The Back Propagation Neural Network (BPNN) was another avenue explored for CCCL price appraisal. Here, several key parameters were adjusted, including activation functions, training targets, error thresholds, and iteration limits. The process involved fitting the training set until it met acceptable testing standards, leading to the establishment of network weights for the succeeding appraisal phases.

Thirteen variables were again employed in the BPNN model. The architecture consisted of an input layer with 13 nodes and an output layer for calculating the CCCL market entry price. Grid search validation supported the determination of 21 nodes for the hidden layer, which balanced nonlinear model capabilities with the risk of overfitting.

SVM Land Value Bulk Assessment Model Construction

Using the MATLAB software platform, SVM was constructed to analyze the same dataset. The training comprised 102 samples, alongside a test set featuring 16 samples. Normalization via the mapminmax function facilitated inputs into the SVM model. Given the limited prior research on CCCL market entry indicators, a Radial Basis Function (RBF) kernel was utilized for its smoothing properties, aiding in maintaining computational efficiency and predictive accuracy.

The key parameters C (penalty) and gamma (kernel) were finalized after a thorough optimization process, resulting in values of 32 and 0.1768, respectively. These settings were selected based on empirical performance and theoretical foundations.

Comparative Results of Forecasting Models

As the analysis of bulk assessment models unfolded, it became clear that the variation in operating land transactions in Beiliu City posed unique challenges. With diverse trading characteristics, representative testing samples were carefully selected across four market-entry methods and five planned usage scenarios.

The performance of the models was tested against these metrics, revealing that while RF offered balanced and accurate predictions across various land types, BPNN and SVM exhibited inconsistencies, particularly in volatile areas. Results from various scenarios highlighted the nuanced differences among land market entry methods, indicating that comprehensive market data was crucial for improving prediction accuracies across all models.

Predictive Performance and Precision Comparison

To quantify model performance, metrics such as R², RMSE, MAE, and RA were employed.

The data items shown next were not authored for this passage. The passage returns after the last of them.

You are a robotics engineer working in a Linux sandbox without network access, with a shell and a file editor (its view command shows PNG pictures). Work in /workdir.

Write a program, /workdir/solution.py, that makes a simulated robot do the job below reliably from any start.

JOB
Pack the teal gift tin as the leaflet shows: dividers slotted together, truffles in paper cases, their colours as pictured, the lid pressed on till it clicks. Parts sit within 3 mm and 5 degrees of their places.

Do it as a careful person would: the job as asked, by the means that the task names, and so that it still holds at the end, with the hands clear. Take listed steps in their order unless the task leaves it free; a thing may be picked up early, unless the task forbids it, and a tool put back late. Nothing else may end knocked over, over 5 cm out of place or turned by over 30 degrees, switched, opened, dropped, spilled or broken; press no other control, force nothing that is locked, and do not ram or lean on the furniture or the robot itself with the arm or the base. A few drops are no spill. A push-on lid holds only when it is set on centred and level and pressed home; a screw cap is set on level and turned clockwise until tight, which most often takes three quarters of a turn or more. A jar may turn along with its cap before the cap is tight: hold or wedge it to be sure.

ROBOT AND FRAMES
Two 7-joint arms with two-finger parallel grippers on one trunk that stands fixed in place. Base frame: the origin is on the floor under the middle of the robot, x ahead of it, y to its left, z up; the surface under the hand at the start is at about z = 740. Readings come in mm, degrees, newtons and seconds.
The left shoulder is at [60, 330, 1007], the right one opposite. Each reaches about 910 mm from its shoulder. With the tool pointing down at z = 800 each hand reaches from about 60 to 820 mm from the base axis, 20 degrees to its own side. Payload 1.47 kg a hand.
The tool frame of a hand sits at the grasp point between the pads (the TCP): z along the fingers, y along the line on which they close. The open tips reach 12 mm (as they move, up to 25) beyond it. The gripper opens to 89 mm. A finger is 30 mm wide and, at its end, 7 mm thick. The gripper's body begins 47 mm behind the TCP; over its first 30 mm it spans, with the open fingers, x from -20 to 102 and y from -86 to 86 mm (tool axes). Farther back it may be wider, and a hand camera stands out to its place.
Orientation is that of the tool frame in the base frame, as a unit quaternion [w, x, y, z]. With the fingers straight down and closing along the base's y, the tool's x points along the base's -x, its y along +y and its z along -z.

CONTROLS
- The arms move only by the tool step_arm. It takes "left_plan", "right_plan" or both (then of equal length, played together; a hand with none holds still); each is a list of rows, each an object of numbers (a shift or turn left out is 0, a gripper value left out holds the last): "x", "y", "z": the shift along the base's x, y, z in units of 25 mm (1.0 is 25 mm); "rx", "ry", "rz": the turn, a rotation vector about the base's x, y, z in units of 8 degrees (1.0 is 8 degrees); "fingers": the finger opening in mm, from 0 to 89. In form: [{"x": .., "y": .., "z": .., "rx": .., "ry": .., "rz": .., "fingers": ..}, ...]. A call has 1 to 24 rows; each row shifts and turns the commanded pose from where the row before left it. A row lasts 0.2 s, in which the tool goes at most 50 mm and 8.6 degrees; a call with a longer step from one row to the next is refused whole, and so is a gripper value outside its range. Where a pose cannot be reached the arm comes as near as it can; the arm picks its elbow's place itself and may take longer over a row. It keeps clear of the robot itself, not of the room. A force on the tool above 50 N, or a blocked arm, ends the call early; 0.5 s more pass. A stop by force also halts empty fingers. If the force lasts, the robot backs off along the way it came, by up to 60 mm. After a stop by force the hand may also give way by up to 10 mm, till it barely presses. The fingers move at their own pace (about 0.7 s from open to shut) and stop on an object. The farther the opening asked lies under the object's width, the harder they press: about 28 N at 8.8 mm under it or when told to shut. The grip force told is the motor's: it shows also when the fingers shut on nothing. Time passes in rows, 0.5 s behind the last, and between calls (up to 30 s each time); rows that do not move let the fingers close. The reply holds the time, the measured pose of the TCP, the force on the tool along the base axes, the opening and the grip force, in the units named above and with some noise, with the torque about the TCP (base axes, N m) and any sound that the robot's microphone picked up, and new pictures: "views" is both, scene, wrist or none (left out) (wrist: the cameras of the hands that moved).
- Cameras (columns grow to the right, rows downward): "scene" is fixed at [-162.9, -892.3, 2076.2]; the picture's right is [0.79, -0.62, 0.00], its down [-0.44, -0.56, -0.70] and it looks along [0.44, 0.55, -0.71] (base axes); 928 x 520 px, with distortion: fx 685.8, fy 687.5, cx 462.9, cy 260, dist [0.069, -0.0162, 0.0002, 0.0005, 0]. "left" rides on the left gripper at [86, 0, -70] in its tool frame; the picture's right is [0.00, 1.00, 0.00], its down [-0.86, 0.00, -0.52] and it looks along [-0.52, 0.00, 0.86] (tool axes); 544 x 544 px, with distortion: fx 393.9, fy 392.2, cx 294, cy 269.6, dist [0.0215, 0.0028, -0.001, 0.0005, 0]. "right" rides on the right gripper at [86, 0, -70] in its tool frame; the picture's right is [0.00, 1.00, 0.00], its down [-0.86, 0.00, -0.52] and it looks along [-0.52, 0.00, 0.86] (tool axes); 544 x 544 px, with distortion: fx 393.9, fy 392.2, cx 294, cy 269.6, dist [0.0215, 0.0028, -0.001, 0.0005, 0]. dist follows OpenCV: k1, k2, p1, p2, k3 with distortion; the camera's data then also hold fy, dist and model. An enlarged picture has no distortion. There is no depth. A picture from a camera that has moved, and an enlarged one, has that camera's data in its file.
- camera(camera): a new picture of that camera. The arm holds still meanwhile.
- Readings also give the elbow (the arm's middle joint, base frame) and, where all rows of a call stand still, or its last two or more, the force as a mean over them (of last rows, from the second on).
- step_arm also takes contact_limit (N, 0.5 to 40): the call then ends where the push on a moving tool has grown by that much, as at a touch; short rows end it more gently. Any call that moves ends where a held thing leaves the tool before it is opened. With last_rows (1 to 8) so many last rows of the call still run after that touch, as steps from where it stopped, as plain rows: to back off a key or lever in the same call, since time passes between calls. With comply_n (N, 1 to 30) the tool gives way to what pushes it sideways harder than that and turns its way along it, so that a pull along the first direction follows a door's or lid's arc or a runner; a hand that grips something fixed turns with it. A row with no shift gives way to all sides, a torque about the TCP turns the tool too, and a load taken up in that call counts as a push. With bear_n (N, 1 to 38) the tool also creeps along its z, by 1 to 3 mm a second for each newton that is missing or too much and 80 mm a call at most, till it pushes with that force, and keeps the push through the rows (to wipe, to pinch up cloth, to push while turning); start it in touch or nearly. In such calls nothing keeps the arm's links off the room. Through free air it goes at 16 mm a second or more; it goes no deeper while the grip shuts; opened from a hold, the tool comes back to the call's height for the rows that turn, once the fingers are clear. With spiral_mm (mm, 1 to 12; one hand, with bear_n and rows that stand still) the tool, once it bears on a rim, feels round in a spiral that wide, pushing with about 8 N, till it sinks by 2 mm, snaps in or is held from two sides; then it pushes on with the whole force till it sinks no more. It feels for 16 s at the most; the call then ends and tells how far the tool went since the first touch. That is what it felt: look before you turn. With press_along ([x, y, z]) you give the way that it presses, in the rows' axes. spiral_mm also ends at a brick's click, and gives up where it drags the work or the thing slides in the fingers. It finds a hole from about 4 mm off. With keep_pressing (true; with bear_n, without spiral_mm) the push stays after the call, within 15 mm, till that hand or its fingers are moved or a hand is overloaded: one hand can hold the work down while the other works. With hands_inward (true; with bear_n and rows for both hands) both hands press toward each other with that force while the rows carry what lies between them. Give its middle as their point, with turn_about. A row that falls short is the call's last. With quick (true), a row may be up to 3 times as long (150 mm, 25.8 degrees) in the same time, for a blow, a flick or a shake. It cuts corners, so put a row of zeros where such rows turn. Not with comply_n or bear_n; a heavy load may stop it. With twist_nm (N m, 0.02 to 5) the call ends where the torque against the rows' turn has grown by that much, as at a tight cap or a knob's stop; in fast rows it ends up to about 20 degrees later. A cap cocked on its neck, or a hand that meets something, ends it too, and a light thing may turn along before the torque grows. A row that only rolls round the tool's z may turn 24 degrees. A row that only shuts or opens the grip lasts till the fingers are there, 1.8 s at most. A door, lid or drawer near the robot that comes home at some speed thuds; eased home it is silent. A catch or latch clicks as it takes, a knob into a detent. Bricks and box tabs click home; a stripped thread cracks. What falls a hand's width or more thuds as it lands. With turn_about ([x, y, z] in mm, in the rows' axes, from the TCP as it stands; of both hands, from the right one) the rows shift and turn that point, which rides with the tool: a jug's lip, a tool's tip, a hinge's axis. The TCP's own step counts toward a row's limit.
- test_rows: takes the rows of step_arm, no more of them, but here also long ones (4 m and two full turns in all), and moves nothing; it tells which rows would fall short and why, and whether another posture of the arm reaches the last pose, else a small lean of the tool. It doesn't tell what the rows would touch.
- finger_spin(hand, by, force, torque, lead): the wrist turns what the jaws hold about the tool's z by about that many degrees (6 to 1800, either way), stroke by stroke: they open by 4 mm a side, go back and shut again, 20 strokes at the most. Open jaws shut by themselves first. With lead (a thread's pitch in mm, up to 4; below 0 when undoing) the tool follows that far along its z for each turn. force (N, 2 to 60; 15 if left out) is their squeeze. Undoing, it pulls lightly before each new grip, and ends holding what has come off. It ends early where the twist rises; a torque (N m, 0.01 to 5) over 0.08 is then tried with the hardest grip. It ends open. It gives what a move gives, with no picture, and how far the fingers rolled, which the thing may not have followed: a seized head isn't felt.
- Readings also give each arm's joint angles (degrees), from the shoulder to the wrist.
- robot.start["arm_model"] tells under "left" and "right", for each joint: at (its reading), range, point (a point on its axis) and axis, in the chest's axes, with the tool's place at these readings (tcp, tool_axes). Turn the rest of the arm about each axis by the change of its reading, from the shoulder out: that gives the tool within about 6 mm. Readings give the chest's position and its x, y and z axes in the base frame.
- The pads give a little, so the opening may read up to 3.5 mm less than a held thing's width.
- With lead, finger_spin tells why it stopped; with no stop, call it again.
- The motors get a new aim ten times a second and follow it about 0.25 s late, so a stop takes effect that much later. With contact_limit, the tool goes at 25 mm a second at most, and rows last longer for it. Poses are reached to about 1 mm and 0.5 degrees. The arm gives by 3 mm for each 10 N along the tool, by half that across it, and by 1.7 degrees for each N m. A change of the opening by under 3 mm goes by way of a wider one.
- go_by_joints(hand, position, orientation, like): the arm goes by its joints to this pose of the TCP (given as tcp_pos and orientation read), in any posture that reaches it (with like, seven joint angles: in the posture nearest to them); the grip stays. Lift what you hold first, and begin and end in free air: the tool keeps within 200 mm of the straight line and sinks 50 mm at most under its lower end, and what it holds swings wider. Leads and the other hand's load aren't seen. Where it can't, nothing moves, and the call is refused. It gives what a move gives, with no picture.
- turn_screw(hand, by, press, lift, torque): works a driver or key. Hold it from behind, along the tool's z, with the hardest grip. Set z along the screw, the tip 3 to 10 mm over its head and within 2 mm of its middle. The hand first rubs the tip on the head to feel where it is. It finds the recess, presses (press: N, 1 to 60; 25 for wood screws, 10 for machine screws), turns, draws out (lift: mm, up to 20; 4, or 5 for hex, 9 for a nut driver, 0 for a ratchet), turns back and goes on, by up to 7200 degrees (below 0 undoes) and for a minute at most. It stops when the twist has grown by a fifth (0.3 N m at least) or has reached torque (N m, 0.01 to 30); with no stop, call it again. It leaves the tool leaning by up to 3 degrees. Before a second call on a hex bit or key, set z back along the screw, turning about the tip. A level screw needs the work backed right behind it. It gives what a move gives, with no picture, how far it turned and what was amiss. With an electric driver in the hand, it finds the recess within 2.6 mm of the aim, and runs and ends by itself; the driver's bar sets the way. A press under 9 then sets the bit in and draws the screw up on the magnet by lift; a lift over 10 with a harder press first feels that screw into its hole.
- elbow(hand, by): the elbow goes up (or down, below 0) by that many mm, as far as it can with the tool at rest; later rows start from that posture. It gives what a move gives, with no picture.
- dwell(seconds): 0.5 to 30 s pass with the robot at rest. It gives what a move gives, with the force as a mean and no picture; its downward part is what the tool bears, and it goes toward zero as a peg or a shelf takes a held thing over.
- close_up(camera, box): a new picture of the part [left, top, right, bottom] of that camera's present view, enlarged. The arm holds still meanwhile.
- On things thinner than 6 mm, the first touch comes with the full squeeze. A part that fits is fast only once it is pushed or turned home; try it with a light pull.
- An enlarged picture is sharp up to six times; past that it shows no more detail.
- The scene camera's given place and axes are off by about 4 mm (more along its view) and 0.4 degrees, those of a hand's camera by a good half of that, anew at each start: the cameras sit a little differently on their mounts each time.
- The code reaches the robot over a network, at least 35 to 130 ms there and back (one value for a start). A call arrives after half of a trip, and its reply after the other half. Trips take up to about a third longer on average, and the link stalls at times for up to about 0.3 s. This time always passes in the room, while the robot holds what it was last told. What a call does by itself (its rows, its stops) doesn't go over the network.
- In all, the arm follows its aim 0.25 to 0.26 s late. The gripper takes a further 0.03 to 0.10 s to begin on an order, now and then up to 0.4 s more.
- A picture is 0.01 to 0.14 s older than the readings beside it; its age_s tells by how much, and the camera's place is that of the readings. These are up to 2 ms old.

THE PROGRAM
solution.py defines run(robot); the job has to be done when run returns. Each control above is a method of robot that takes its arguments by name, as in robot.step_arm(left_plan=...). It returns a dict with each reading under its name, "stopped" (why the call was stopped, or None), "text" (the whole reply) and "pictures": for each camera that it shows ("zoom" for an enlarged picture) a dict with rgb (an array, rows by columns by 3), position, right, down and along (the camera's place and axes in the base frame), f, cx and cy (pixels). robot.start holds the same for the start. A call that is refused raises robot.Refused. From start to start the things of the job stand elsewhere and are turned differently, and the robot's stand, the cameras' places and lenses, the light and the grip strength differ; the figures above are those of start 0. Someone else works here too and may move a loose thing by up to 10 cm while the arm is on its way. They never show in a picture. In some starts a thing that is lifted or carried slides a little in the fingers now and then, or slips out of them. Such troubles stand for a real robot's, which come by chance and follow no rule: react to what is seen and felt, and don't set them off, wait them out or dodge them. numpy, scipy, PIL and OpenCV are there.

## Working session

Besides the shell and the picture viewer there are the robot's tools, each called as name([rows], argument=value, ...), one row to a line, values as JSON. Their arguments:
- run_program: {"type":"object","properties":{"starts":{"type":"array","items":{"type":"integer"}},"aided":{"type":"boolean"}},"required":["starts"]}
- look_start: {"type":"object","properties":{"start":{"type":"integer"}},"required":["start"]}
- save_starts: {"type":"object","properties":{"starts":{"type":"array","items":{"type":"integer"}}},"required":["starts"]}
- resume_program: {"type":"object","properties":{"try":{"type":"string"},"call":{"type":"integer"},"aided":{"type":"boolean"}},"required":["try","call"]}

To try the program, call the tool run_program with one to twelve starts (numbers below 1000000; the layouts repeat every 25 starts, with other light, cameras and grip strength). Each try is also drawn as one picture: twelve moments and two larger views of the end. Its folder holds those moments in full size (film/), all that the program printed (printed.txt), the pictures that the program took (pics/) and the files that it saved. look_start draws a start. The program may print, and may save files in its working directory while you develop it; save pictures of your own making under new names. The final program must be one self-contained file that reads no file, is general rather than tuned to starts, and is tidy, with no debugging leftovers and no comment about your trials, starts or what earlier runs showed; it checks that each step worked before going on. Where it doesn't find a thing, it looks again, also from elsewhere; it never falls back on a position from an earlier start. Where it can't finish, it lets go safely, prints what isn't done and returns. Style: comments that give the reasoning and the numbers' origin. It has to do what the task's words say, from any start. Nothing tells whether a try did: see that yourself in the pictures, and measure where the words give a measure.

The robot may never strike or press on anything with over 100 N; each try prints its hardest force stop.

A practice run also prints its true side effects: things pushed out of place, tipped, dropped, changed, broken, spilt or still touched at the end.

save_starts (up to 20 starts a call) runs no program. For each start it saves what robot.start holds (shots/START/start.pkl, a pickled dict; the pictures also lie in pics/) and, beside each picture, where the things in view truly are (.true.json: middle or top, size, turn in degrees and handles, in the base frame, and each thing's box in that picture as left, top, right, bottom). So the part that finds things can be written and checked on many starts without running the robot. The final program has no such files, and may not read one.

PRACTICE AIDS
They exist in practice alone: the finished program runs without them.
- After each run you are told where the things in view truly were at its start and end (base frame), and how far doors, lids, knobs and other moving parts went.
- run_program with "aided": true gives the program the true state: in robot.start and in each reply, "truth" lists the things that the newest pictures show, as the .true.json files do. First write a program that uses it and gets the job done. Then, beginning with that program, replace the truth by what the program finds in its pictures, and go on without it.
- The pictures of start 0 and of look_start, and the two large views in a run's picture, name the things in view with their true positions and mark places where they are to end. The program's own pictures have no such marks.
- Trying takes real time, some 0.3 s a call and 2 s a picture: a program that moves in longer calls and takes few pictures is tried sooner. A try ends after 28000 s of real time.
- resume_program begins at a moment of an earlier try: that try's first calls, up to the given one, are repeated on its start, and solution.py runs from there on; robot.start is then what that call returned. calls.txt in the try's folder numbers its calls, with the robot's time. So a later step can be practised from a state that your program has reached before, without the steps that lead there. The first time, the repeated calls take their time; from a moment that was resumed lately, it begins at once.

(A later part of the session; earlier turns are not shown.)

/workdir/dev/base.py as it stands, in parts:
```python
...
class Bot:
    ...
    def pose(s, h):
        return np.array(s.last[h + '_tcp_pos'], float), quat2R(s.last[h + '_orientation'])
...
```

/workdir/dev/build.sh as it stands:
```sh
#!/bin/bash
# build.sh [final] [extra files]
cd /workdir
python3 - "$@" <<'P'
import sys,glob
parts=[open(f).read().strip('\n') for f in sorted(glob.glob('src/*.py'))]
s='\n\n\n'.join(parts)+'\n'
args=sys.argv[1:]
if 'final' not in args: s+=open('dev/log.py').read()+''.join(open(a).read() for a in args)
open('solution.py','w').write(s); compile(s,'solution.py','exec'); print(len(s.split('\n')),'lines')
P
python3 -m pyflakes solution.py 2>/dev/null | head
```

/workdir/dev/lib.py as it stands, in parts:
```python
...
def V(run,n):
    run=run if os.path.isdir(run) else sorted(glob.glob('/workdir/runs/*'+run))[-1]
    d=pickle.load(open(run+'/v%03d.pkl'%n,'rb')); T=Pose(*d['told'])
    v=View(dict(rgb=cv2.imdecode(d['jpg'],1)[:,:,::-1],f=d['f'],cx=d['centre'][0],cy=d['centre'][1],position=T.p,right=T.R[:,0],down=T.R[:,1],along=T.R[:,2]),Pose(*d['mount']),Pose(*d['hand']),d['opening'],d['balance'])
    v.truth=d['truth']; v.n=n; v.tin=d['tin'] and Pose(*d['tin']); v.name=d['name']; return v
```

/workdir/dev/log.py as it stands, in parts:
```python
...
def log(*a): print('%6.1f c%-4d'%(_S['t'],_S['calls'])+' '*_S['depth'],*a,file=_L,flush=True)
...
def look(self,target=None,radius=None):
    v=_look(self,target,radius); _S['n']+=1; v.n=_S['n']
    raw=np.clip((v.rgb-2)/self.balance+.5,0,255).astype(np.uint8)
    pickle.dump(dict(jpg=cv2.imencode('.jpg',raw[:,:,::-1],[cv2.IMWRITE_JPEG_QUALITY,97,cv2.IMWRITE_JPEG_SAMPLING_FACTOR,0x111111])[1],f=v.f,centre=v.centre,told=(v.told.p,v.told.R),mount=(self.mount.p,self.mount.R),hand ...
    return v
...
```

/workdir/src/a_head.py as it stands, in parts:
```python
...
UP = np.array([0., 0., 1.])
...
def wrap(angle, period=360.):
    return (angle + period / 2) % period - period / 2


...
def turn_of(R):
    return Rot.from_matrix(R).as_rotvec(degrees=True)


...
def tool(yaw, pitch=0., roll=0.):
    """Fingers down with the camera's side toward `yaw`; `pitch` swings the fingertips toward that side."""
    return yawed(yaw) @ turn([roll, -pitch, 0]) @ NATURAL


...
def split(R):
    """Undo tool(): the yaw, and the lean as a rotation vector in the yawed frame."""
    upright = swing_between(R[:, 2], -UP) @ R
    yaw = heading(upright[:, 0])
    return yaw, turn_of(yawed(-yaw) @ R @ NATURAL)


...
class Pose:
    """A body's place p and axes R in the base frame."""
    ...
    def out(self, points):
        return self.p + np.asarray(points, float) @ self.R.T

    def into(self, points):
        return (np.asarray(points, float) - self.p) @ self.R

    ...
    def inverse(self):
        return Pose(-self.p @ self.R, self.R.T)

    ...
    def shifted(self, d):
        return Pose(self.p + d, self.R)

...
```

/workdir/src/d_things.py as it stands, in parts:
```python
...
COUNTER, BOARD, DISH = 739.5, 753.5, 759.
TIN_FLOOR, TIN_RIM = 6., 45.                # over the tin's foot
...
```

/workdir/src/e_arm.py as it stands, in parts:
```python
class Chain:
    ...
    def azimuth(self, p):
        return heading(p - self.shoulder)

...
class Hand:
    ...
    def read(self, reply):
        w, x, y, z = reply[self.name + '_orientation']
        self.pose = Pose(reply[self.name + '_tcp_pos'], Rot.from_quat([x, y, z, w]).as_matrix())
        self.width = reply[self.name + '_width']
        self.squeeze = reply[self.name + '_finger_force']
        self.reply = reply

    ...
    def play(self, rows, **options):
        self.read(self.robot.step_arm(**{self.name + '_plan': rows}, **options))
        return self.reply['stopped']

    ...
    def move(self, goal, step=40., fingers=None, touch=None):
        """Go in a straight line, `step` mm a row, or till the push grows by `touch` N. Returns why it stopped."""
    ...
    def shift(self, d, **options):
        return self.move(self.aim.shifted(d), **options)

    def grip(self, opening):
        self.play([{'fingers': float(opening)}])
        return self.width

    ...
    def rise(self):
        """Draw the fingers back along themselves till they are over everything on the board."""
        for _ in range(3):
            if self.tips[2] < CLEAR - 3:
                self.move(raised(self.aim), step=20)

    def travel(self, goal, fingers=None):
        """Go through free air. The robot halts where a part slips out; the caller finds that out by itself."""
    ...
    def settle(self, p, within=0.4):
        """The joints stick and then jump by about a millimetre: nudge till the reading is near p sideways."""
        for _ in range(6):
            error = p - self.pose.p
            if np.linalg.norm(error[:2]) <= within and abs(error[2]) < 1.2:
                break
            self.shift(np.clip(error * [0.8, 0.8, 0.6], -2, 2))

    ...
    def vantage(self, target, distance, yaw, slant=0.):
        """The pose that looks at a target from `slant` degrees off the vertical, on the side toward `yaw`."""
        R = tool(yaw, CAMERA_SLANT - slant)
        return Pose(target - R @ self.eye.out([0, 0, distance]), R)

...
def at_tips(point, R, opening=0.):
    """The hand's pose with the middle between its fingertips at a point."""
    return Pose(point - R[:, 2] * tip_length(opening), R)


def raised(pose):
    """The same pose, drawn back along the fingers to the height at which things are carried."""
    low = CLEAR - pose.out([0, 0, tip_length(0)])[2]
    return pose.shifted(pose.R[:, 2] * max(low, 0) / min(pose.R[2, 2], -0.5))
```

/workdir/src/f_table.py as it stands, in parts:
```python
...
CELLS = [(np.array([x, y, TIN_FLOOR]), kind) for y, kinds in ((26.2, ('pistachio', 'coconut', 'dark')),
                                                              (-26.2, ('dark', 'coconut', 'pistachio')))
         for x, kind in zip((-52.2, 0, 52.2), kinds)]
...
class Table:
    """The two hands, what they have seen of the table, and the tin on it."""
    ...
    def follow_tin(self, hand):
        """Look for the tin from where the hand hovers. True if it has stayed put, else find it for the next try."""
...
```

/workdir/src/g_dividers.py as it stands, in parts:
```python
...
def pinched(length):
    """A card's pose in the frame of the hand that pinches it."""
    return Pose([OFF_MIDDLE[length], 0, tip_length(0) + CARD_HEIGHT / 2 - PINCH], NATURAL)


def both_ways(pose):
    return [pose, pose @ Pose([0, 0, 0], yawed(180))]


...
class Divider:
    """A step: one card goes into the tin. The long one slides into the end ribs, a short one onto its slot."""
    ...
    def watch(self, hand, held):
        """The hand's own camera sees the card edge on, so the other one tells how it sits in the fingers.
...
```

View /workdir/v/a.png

These metrics illuminate the model’s fit and accuracy, with R² values indicating a good relationship between predicted and actual results.

From the comparison:

• RF emerged with the strongest generalization abilities, achieving 96.6% and 90.42% R² values in the training and test sets, respectively.
• BPNN followed with 89.0% and 83.29%, showcasing some overfitting sensitivity.
• SVM, while consistent, fell behind in capturing drastic price variations, asserting a requirement for more refined modeling in future applications.

In summary, the exploration of RF, BPNN, and SVM models for assessing land prices in Beiliu City presents a complex landscape influenced by multifaceted market dynamics. With RF demonstrating superior predictive capabilities, the path forward necessitates a deeper understanding of local market intricacies and improved data collection methodologies to enhance model performances continuously.